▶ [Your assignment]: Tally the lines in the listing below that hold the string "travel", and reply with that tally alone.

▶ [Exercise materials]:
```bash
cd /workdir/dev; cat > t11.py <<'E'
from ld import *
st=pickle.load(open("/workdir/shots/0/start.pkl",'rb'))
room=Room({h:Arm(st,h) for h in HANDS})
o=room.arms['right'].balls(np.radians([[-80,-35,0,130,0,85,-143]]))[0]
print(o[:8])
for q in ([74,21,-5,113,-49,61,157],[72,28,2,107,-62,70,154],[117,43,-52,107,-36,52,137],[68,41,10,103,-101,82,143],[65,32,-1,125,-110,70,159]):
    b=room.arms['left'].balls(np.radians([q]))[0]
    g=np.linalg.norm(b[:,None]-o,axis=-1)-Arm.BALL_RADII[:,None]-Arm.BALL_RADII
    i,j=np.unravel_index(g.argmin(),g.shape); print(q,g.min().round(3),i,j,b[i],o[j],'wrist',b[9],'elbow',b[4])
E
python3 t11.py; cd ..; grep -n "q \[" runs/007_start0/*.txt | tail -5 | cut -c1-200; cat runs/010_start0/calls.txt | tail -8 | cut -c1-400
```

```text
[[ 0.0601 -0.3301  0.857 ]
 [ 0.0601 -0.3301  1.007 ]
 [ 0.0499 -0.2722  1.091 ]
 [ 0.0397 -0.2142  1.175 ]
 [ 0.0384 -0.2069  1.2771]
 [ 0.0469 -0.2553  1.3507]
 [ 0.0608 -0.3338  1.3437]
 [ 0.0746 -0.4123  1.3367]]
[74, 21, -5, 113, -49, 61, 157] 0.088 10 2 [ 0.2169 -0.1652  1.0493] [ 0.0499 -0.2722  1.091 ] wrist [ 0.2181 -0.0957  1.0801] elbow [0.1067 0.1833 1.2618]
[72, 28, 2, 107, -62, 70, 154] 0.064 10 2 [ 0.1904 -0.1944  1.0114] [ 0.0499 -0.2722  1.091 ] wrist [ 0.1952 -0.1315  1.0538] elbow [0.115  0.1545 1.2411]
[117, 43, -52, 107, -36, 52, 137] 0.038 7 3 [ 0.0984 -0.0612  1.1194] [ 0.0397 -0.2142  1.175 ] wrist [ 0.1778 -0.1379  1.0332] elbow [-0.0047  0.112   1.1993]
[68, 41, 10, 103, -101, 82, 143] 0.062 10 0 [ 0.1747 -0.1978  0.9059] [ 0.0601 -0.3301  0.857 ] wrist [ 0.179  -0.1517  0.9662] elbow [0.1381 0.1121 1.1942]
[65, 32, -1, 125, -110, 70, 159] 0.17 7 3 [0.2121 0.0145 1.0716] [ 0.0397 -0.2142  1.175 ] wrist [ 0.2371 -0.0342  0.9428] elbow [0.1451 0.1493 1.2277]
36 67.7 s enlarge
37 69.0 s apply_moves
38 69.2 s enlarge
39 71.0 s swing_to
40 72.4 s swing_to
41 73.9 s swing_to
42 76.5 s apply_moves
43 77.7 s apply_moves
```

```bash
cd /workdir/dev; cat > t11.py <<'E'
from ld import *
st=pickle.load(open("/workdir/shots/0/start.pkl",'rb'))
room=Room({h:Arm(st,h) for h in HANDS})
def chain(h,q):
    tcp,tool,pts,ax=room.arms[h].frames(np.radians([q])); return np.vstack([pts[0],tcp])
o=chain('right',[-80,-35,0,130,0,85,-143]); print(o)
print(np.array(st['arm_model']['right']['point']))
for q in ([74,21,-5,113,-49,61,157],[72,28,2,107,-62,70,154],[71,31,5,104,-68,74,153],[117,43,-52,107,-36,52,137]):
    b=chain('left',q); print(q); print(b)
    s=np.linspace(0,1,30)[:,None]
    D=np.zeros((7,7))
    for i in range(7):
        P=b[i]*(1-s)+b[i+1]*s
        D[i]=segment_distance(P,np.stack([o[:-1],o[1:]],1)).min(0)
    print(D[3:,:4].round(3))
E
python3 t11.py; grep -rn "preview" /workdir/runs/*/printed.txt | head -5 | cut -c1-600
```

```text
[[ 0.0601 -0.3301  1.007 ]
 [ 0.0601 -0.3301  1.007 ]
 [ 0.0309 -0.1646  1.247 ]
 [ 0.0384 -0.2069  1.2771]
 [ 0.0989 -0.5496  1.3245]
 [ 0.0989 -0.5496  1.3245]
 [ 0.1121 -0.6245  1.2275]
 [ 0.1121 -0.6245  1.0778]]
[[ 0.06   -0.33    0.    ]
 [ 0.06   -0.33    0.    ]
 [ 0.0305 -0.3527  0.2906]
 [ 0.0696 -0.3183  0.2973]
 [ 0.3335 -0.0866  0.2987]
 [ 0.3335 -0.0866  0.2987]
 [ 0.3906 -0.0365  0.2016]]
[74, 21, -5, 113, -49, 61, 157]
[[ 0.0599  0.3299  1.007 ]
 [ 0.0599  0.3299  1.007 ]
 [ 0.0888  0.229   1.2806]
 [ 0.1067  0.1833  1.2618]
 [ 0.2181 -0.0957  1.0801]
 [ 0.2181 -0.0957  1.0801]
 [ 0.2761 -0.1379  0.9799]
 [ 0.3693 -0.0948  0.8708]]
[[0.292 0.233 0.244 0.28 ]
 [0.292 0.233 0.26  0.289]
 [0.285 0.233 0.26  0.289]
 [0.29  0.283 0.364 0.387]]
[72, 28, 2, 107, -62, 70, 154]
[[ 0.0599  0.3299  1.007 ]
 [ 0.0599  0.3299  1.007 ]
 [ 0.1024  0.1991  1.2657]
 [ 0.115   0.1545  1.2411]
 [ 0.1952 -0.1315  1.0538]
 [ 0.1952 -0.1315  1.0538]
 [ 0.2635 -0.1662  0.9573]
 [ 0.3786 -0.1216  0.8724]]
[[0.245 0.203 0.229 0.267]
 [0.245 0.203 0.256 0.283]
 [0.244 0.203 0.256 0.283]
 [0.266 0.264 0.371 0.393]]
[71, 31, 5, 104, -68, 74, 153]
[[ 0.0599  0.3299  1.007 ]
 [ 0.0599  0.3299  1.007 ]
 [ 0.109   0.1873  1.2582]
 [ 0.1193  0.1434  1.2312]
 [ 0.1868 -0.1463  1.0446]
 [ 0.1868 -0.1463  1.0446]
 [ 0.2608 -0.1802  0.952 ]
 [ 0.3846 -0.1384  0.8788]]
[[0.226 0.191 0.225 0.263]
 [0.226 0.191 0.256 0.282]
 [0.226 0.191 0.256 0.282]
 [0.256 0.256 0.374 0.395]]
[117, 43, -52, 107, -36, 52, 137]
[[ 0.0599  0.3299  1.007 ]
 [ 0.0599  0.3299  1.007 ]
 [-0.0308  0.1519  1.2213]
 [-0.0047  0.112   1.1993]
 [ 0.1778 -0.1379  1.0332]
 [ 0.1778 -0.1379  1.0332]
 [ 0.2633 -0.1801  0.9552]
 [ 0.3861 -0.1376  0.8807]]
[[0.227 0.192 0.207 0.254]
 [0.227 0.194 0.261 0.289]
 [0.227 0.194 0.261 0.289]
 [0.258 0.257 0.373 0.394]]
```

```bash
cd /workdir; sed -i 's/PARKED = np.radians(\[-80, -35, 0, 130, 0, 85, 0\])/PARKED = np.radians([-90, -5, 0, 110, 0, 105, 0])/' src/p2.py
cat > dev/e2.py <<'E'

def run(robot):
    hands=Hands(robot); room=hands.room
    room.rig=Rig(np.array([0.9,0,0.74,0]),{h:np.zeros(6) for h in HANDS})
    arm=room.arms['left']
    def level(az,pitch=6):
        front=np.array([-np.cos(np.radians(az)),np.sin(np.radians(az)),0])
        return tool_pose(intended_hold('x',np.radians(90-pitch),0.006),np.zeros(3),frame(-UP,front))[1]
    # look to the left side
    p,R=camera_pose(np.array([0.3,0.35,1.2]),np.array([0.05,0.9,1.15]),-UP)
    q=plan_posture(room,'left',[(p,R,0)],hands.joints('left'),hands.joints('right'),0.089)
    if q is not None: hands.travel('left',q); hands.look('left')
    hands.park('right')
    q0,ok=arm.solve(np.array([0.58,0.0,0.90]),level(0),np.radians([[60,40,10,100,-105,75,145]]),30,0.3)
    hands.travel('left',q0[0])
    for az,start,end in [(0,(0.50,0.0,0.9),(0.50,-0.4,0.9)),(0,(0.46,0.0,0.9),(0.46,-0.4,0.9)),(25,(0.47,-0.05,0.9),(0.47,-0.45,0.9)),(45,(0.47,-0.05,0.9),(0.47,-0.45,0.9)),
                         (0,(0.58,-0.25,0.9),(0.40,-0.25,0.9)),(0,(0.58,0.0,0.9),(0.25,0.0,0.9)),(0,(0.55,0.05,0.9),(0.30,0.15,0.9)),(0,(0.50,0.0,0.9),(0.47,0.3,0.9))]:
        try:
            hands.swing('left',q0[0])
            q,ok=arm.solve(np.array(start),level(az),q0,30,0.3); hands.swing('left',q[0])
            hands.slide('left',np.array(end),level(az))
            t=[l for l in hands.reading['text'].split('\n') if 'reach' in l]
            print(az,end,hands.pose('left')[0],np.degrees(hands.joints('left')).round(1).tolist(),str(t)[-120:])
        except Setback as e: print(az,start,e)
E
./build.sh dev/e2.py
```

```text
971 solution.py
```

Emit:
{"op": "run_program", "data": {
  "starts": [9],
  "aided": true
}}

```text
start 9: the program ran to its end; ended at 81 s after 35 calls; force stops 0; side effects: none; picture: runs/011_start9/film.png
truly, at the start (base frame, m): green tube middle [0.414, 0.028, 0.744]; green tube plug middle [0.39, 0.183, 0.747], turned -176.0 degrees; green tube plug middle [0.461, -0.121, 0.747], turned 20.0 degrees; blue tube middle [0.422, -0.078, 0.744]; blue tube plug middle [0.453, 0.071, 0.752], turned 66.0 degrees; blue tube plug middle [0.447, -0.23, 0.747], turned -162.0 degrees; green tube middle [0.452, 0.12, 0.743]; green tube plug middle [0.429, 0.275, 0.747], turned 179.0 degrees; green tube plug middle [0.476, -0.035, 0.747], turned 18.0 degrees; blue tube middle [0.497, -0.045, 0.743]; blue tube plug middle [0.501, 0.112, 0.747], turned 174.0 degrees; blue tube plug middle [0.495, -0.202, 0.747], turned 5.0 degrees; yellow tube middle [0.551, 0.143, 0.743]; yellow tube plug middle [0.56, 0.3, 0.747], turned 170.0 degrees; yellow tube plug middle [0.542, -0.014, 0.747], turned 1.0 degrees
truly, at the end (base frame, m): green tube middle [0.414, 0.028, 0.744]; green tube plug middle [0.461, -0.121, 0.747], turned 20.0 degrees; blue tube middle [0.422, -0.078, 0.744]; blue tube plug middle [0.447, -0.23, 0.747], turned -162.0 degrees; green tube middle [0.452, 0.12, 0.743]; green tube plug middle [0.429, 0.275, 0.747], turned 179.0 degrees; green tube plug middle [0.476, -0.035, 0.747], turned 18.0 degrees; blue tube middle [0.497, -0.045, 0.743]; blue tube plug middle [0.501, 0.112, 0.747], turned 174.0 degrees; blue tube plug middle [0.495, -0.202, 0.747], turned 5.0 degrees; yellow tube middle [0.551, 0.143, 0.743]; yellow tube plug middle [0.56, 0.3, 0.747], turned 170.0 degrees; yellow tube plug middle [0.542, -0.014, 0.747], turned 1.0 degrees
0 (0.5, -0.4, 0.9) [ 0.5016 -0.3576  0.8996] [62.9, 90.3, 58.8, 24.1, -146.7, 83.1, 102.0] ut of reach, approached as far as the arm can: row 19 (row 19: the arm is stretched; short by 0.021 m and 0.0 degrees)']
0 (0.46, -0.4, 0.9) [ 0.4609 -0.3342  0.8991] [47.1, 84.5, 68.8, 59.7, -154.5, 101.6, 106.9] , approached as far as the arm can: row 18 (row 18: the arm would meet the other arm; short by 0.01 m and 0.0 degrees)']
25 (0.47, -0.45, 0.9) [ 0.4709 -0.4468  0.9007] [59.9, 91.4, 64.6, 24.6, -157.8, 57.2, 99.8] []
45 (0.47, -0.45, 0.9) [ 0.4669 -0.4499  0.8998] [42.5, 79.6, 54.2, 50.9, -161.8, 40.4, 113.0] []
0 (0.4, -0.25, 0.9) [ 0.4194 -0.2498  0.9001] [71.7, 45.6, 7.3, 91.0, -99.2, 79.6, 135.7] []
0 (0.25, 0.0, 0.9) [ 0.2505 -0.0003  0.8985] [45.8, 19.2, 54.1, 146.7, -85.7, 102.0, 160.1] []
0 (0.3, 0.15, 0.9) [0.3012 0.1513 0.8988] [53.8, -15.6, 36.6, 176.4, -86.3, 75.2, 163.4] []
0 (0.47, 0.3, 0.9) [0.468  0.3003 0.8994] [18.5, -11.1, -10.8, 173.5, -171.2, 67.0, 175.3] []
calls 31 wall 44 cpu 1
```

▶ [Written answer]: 2